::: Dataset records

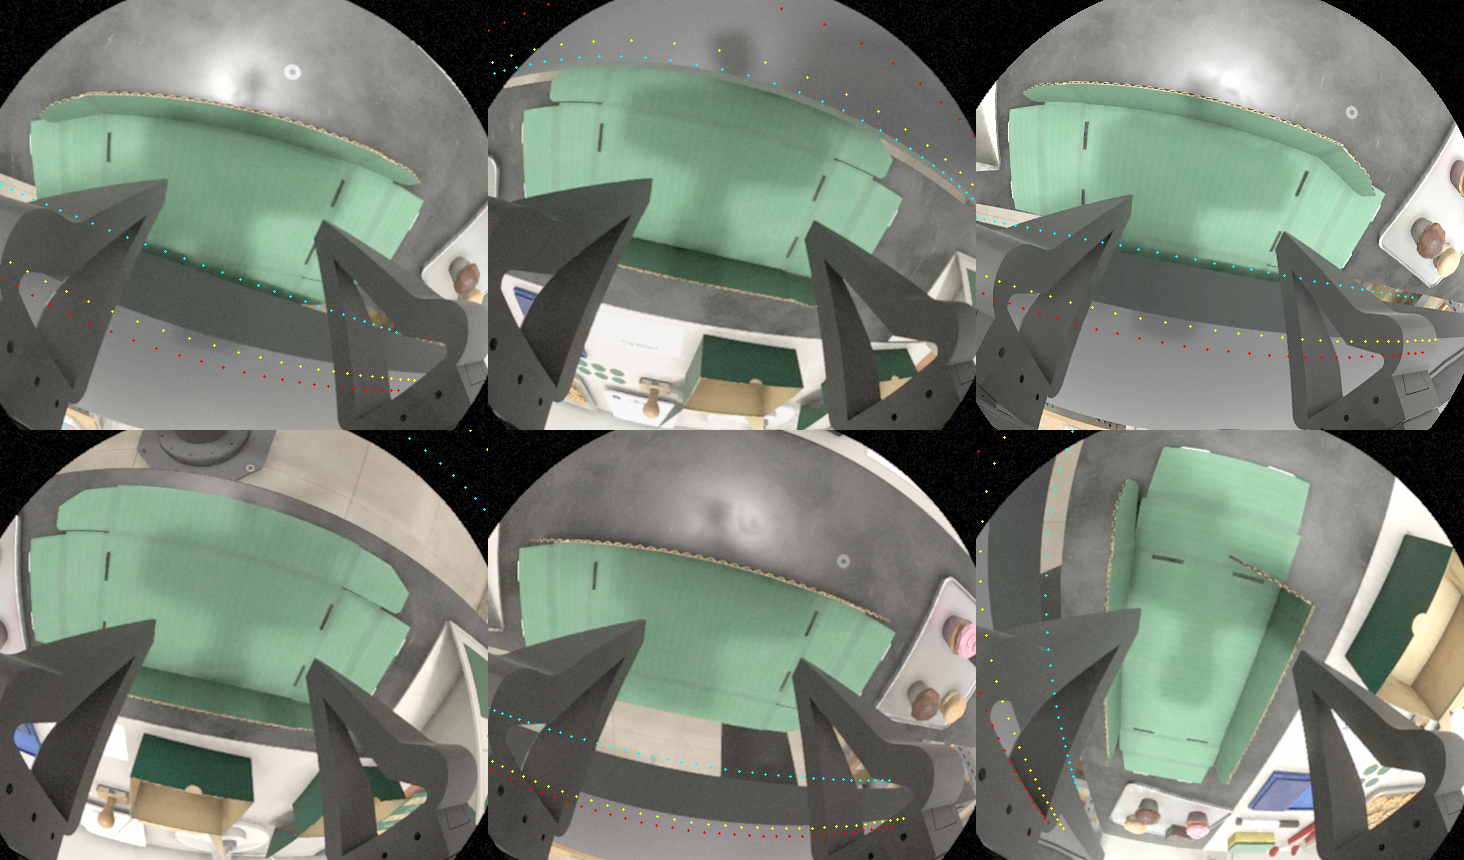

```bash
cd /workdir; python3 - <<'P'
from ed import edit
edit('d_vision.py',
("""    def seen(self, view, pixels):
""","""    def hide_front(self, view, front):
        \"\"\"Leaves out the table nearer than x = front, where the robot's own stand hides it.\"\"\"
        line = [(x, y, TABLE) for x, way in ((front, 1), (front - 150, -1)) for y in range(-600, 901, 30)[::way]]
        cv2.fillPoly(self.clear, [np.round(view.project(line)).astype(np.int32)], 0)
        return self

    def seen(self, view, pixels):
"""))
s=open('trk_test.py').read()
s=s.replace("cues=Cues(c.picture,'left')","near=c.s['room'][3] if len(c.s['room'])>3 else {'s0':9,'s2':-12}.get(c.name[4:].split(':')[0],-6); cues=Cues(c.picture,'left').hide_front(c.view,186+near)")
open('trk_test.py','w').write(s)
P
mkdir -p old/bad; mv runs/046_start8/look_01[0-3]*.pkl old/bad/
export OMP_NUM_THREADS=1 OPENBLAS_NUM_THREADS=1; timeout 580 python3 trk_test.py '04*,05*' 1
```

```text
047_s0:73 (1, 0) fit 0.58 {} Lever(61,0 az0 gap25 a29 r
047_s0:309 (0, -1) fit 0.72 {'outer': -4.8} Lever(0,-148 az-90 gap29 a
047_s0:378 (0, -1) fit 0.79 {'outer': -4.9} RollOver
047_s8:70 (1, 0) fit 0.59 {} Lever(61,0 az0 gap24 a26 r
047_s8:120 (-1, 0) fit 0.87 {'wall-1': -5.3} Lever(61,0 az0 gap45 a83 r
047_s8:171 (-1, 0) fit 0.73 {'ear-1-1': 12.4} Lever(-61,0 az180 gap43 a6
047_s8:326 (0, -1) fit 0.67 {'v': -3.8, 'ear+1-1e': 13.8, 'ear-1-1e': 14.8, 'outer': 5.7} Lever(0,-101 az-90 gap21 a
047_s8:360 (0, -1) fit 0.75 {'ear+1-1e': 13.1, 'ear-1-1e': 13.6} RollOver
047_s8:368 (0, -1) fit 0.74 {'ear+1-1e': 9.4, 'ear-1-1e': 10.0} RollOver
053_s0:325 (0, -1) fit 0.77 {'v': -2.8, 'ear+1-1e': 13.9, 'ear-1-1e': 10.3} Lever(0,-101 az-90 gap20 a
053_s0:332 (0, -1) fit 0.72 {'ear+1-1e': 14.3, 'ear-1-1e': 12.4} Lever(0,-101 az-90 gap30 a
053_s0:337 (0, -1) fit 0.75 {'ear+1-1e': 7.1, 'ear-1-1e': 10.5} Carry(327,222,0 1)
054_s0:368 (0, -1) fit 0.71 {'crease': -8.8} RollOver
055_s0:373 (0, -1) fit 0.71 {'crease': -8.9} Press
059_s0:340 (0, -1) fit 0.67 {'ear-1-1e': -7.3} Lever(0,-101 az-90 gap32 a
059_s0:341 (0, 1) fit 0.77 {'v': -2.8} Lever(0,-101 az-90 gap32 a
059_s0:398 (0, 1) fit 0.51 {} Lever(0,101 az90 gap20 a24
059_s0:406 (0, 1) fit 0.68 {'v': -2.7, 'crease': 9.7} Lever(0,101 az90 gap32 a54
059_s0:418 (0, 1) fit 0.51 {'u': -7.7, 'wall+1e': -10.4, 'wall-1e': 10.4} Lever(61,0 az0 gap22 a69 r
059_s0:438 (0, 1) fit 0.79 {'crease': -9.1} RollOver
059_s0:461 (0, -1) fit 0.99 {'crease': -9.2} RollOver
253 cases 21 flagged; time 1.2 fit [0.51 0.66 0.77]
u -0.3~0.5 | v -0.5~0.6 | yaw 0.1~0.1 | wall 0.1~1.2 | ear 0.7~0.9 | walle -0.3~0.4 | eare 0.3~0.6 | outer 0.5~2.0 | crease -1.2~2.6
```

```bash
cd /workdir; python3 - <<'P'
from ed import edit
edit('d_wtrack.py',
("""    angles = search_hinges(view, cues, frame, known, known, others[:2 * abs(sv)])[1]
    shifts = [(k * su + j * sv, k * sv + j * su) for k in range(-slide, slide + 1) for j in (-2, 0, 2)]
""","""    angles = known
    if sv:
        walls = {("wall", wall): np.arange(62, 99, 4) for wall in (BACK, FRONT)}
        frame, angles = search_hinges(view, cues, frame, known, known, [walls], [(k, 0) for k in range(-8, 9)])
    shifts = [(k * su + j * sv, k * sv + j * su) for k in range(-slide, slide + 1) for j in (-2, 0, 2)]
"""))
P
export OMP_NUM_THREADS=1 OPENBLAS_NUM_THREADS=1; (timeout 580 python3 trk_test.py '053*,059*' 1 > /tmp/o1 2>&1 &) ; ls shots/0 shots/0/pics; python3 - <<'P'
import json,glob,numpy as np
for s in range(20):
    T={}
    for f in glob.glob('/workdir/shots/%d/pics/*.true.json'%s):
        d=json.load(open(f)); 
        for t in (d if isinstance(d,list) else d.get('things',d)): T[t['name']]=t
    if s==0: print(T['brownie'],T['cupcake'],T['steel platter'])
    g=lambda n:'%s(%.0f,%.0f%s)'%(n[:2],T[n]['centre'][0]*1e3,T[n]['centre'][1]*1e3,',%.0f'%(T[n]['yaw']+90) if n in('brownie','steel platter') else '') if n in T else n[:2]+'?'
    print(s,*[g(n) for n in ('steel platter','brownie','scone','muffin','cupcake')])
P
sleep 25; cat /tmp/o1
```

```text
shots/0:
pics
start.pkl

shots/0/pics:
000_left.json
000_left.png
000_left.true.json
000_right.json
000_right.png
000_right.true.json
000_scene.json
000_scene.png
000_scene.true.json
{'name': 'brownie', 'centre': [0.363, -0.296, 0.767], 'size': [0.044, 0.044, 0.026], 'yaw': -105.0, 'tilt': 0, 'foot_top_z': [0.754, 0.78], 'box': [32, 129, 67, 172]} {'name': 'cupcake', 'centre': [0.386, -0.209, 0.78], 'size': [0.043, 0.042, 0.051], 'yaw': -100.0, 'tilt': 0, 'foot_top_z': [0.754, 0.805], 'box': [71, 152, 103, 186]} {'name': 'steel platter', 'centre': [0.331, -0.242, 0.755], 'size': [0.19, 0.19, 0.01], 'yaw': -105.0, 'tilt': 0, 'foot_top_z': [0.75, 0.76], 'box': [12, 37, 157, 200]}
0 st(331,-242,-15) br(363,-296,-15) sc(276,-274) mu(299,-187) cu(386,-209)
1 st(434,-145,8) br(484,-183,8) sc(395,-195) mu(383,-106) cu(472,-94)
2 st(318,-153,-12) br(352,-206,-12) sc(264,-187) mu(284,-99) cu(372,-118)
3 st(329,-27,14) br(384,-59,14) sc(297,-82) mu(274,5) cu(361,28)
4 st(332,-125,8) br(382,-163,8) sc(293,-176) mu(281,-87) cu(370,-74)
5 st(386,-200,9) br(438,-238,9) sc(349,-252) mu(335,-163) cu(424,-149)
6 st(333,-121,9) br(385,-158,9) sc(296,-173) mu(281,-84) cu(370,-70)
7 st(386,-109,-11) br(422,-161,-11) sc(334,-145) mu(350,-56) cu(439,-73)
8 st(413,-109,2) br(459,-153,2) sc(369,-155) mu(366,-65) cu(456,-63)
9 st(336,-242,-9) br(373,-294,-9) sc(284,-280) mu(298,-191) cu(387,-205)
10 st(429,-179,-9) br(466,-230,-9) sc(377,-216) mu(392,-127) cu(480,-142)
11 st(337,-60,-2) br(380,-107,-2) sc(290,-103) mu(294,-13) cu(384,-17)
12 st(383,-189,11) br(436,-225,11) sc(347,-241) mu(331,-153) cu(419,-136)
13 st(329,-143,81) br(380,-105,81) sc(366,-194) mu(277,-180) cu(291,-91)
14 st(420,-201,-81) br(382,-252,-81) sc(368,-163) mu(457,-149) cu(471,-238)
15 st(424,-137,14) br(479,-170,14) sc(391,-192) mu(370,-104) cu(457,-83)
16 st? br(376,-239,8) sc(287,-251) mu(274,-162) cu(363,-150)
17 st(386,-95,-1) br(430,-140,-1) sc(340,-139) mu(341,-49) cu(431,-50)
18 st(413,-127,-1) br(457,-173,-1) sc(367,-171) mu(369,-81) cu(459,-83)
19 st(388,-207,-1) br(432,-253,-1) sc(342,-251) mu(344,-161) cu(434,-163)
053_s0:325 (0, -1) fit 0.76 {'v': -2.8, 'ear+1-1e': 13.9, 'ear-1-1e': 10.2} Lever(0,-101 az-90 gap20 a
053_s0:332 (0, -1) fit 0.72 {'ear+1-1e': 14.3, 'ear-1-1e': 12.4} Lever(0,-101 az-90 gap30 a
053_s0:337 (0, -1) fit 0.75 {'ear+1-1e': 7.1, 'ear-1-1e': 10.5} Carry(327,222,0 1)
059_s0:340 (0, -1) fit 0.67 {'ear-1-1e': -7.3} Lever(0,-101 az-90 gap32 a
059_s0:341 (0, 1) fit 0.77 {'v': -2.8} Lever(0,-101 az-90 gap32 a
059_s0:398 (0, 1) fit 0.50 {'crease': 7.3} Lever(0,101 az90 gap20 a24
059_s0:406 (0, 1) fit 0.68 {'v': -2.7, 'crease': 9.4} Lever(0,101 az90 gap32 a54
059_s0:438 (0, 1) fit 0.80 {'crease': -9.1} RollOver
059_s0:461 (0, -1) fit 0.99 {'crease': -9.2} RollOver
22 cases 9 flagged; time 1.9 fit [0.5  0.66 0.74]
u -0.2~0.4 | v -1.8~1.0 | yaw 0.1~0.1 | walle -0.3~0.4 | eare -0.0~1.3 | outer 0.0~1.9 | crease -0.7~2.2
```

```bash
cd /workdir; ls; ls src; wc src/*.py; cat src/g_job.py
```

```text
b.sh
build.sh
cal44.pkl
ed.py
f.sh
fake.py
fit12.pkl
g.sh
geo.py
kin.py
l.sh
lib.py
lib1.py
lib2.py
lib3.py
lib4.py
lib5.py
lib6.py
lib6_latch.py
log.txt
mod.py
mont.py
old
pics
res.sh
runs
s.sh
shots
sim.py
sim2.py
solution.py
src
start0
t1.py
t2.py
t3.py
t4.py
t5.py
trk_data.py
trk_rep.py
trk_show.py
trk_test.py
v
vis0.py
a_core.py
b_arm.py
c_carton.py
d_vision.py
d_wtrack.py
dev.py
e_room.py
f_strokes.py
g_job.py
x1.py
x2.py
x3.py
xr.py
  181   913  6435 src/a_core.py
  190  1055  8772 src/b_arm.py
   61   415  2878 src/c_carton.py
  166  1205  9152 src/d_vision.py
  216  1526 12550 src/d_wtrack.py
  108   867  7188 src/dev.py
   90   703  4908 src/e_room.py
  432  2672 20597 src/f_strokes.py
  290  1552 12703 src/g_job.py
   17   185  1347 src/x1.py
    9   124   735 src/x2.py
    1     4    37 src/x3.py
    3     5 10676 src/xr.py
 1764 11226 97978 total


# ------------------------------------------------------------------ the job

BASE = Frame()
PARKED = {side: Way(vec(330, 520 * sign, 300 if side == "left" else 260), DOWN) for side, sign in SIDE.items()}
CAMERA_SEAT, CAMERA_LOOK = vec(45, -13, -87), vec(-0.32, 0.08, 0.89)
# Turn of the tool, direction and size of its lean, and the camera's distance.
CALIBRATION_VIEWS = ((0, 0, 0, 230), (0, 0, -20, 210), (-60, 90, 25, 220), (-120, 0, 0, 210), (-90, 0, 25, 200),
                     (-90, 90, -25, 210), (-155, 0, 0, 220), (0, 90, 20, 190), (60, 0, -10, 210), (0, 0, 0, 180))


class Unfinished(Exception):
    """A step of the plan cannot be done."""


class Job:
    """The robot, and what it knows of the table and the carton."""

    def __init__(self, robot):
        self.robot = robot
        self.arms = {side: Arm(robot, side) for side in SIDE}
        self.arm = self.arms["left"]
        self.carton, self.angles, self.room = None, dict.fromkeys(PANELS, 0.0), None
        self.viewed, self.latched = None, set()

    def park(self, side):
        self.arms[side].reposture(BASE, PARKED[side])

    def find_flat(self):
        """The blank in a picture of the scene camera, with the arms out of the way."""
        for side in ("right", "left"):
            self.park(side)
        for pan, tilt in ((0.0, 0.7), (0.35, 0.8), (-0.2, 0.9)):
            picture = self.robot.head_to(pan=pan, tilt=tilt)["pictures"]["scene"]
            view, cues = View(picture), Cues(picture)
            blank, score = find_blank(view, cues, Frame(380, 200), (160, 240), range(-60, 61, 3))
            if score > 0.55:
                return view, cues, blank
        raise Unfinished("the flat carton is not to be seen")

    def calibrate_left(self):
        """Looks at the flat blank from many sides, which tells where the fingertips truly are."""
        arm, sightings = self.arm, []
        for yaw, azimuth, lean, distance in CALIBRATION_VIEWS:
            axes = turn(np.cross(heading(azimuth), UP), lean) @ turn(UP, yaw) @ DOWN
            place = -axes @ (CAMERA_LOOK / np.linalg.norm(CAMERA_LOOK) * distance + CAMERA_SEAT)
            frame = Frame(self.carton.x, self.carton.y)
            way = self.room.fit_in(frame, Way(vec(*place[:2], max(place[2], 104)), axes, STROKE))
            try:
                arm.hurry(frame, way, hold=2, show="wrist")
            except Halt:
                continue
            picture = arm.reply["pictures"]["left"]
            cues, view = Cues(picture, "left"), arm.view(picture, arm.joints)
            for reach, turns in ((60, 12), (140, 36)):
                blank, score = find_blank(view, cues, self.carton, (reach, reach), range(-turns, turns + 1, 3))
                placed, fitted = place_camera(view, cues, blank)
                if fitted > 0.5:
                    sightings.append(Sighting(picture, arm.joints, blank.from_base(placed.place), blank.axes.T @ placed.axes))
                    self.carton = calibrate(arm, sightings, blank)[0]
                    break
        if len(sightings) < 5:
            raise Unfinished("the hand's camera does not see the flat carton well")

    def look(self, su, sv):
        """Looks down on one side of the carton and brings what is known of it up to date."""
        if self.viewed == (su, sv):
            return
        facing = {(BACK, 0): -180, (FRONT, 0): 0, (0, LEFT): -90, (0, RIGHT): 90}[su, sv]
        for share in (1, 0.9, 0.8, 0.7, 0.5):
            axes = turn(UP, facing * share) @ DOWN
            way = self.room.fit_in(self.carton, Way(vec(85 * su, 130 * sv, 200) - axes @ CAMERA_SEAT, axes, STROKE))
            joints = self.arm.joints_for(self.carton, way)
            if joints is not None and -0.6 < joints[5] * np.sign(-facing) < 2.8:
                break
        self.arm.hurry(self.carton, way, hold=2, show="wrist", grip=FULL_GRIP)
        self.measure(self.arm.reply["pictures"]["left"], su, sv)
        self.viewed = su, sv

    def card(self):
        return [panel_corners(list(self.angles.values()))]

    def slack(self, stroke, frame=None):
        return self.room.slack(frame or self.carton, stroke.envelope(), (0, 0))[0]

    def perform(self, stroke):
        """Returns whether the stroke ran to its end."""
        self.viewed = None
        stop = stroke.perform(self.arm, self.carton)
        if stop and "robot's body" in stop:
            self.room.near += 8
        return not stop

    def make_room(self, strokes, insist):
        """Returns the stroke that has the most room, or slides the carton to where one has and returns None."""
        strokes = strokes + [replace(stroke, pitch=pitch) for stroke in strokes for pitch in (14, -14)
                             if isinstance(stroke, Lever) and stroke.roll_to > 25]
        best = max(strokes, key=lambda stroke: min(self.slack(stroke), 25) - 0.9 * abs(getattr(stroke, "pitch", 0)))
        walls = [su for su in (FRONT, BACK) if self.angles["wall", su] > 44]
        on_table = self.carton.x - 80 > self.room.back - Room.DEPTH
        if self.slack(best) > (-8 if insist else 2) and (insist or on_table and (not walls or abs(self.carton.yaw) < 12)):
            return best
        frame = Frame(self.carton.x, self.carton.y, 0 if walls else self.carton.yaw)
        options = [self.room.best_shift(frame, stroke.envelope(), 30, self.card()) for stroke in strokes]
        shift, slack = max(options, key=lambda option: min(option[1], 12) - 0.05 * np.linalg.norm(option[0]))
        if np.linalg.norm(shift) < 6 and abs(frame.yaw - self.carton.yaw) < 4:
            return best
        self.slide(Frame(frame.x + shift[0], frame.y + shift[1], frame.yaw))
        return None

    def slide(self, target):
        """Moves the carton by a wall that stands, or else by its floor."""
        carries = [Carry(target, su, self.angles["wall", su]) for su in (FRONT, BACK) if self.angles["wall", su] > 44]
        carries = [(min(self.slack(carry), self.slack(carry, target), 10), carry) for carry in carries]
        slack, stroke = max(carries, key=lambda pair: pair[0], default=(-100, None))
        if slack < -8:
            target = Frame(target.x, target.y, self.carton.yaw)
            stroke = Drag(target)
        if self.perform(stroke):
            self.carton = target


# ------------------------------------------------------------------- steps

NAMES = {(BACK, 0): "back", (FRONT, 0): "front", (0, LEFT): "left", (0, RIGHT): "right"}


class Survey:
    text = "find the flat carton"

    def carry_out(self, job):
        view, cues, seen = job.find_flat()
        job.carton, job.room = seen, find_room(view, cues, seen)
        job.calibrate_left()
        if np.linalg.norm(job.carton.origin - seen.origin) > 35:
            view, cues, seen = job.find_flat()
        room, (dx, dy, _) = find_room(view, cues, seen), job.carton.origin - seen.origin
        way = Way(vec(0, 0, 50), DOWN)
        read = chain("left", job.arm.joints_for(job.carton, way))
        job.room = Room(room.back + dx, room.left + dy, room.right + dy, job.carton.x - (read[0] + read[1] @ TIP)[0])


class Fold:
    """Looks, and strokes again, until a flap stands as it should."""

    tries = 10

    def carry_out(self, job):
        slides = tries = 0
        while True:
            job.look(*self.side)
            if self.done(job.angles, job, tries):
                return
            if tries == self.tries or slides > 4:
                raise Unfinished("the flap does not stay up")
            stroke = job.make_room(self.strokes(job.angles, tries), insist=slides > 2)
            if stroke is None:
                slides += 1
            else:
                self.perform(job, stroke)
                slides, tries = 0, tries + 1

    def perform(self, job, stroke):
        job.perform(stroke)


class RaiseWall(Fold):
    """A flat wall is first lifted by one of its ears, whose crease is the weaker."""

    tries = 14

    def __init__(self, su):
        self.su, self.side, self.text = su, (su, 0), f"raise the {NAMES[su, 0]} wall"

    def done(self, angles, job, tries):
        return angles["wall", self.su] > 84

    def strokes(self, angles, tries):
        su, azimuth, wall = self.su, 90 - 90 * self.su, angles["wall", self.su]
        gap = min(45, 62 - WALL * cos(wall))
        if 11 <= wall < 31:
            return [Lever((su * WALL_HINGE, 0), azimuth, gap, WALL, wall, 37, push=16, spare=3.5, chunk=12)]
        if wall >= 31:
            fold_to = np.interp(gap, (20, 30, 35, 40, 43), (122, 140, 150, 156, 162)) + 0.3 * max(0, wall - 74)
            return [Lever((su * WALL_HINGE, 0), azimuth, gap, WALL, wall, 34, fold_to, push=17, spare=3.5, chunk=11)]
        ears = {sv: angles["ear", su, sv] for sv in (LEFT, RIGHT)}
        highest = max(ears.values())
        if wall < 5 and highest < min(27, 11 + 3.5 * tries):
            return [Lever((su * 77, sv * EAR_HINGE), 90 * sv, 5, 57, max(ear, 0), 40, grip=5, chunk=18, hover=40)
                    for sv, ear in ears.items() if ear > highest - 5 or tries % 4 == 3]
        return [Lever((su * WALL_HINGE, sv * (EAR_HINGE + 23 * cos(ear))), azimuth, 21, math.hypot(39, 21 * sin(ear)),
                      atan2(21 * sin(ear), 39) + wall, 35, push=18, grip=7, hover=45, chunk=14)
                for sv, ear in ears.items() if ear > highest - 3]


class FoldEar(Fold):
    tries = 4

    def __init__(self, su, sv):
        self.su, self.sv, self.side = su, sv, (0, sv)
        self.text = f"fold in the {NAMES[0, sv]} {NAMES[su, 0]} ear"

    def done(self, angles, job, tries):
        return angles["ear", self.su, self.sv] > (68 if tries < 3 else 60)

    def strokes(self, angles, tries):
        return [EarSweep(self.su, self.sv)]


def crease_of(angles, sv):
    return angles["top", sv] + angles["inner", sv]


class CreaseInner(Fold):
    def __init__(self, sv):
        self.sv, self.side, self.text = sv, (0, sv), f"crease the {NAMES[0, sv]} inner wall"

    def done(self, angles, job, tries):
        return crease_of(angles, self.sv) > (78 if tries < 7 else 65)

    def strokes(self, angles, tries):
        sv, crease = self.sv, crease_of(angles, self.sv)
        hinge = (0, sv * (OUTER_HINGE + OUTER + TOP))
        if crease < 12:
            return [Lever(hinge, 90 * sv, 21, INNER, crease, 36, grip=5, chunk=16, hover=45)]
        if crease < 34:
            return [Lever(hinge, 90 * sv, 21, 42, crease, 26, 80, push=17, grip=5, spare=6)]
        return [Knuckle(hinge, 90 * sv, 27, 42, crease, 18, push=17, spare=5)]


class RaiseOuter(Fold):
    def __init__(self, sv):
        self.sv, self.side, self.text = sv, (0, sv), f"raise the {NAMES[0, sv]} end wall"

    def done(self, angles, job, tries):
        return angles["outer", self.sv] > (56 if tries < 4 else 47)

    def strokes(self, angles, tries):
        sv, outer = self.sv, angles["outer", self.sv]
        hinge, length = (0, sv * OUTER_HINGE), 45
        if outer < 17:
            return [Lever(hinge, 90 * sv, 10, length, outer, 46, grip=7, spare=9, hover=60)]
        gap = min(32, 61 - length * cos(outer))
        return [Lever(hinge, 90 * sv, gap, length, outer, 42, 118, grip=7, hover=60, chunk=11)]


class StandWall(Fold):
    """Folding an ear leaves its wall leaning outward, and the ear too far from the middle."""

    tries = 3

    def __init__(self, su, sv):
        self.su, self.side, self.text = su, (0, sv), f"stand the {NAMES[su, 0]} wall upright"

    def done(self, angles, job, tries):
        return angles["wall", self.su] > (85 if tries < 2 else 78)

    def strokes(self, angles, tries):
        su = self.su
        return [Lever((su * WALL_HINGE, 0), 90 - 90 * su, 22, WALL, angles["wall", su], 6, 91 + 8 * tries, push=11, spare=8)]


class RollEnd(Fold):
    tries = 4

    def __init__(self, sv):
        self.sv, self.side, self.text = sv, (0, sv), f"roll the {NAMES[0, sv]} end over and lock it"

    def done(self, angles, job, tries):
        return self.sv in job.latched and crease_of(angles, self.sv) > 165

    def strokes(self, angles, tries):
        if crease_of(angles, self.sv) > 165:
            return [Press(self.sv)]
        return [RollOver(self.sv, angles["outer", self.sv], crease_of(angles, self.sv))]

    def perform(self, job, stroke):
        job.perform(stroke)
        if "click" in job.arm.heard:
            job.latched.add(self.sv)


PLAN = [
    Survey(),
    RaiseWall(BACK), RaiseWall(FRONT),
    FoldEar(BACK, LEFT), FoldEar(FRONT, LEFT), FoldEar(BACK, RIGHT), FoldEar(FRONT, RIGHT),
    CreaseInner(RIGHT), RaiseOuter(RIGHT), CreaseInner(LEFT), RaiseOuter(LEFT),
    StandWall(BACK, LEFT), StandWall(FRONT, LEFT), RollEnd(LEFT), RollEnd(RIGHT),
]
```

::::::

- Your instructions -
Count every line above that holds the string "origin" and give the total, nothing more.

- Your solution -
2